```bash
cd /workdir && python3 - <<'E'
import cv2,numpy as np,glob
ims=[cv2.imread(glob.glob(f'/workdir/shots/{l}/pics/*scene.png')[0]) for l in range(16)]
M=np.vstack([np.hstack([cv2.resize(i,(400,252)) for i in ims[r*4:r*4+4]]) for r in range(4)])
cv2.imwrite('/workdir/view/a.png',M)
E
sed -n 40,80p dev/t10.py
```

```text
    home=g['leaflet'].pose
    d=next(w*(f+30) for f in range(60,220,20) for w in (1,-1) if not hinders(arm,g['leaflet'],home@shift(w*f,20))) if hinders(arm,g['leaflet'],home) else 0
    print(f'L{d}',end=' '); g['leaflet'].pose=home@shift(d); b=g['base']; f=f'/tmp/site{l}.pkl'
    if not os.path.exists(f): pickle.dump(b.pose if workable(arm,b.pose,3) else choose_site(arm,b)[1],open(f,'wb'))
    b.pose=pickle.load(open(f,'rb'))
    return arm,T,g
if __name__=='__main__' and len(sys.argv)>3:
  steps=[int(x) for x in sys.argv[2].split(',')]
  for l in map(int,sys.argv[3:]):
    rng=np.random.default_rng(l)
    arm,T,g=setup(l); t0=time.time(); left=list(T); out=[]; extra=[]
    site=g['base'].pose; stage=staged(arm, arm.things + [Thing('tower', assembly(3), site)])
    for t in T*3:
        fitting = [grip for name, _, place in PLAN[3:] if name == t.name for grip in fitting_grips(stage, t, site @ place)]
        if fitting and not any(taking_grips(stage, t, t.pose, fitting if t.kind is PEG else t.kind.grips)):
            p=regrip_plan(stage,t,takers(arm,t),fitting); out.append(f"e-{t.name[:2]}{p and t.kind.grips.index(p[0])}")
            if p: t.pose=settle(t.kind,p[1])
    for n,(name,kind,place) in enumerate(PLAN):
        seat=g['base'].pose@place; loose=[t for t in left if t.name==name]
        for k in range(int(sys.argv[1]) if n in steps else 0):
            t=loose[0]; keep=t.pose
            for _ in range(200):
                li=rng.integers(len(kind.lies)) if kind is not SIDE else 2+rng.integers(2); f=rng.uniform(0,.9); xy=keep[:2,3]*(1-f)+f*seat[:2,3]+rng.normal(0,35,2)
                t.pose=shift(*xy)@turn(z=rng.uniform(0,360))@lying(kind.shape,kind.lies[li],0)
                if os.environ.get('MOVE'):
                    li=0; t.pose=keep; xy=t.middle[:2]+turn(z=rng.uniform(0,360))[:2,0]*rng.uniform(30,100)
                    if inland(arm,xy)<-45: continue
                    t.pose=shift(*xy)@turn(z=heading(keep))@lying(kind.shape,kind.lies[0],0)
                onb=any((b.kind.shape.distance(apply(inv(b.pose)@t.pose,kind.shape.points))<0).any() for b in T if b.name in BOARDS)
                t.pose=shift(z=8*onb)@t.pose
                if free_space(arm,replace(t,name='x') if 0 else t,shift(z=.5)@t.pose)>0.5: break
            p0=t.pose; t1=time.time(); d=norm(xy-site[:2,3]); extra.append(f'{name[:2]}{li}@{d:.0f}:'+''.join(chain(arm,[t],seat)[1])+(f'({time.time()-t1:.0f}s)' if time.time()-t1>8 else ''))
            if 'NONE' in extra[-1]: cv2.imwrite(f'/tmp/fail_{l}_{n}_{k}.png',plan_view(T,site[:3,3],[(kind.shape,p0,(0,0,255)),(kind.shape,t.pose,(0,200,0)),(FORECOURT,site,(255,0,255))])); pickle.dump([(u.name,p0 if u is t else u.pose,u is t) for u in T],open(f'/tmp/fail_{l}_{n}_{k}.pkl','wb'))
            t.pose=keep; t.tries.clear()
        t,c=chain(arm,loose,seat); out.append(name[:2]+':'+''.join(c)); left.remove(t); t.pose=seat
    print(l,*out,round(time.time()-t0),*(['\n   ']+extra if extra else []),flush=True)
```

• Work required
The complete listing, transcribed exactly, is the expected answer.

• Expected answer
```bash
cd /workdir && python3 - <<'E'
import cv2,numpy as np,glob
ims=[cv2.imread(glob.glob(f'/workdir/shots/{l}/pics/*scene.png')[0]) for l in range(16)]
M=np.vstack([np.hstack([cv2.resize(i,(400,252)) for i in ims[r*4:r*4+4]]) for r in range(4)])
cv2.imwrite('/workdir/view/a.png',M)
E
sed -n 40,80p dev/t10.py
```

```text
    home=g['leaflet'].pose
    d=next(w*(f+30) for f in range(60,220,20) for w in (1,-1) if not hinders(arm,g['leaflet'],home@shift(w*f,20))) if hinders(arm,g['leaflet'],home) else 0
    print(f'L{d}',end=' '); g['leaflet'].pose=home@shift(d); b=g['base']; f=f'/tmp/site{l}.pkl'
    if not os.path.exists(f): pickle.dump(b.pose if workable(arm,b.pose,3) else choose_site(arm,b)[1],open(f,'wb'))
    b.pose=pickle.load(open(f,'rb'))
    return arm,T,g
if __name__=='__main__' and len(sys.argv)>3:
  steps=[int(x) for x in sys.argv[2].split(',')]
  for l in map(int,sys.argv[3:]):
    rng=np.random.default_rng(l)
    arm,T,g=setup(l); t0=time.time(); left=list(T); out=[]; extra=[]
    site=g['base'].pose; stage=staged(arm, arm.things + [Thing('tower', assembly(3), site)])
    for t in T*3:
        fitting = [grip for name, _, place in PLAN[3:] if name == t.name for grip in fitting_grips(stage, t, site @ place)]
        if fitting and not any(taking_grips(stage, t, t.pose, fitting if t.kind is PEG else t.kind.grips)):
            p=regrip_plan(stage,t,takers(arm,t),fitting); out.append(f"e-{t.name[:2]}{p and t.kind.grips.index(p[0])}")
            if p: t.pose=settle(t.kind,p[1])
    for n,(name,kind,place) in enumerate(PLAN):
        seat=g['base'].pose@place; loose=[t for t in left if t.name==name]
        for k in range(int(sys.argv[1]) if n in steps else 0):
            t=loose[0]; keep=t.pose
            for _ in range(200):
                li=rng.integers(len(kind.lies)) if kind is not SIDE else 2+rng.integers(2); f=rng.uniform(0,.9); xy=keep[:2,3]*(1-f)+f*seat[:2,3]+rng.normal(0,35,2)
                t.pose=shift(*xy)@turn(z=rng.uniform(0,360))@lying(kind.shape,kind.lies[li],0)
                if os.environ.get('MOVE'):
                    li=0; t.pose=keep; xy=t.middle[:2]+turn(z=rng.uniform(0,360))[:2,0]*rng.uniform(30,100)
                    if inland(arm,xy)<-45: continue
                    t.pose=shift(*xy)@turn(z=heading(keep))@lying(kind.shape,kind.lies[0],0)
                onb=any((b.kind.shape.distance(apply(inv(b.pose)@t.pose,kind.shape.points))<0).any() for b in T if b.name in BOARDS)
                t.pose=shift(z=8*onb)@t.pose
                if free_space(arm,replace(t,name='x') if 0 else t,shift(z=.5)@t.pose)>0.5: break
            p0=t.pose; t1=time.time(); d=norm(xy-site[:2,3]); extra.append(f'{name[:2]}{li}@{d:.0f}:'+''.join(chain(arm,[t],seat)[1])+(f'({time.time()-t1:.0f}s)' if time.time()-t1>8 else ''))
            if 'NONE' in extra[-1]: cv2.imwrite(f'/tmp/fail_{l}_{n}_{k}.png',plan_view(T,site[:3,3],[(kind.shape,p0,(0,0,255)),(kind.shape,t.pose,(0,200,0)),(FORECOURT,site,(255,0,255))])); pickle.dump([(u.name,p0 if u is t else u.pose,u is t) for u in T],open(f'/tmp/fail_{l}_{n}_{k}.pkl','wb'))
            t.pose=keep; t.tries.clear()
        t,c=chain(arm,loose,seat); out.append(name[:2]+':'+''.join(c)); left.remove(t); t.pose=seat
    print(l,*out,round(time.time()-t0),*(['\n   ']+extra if extra else []),flush=True)
```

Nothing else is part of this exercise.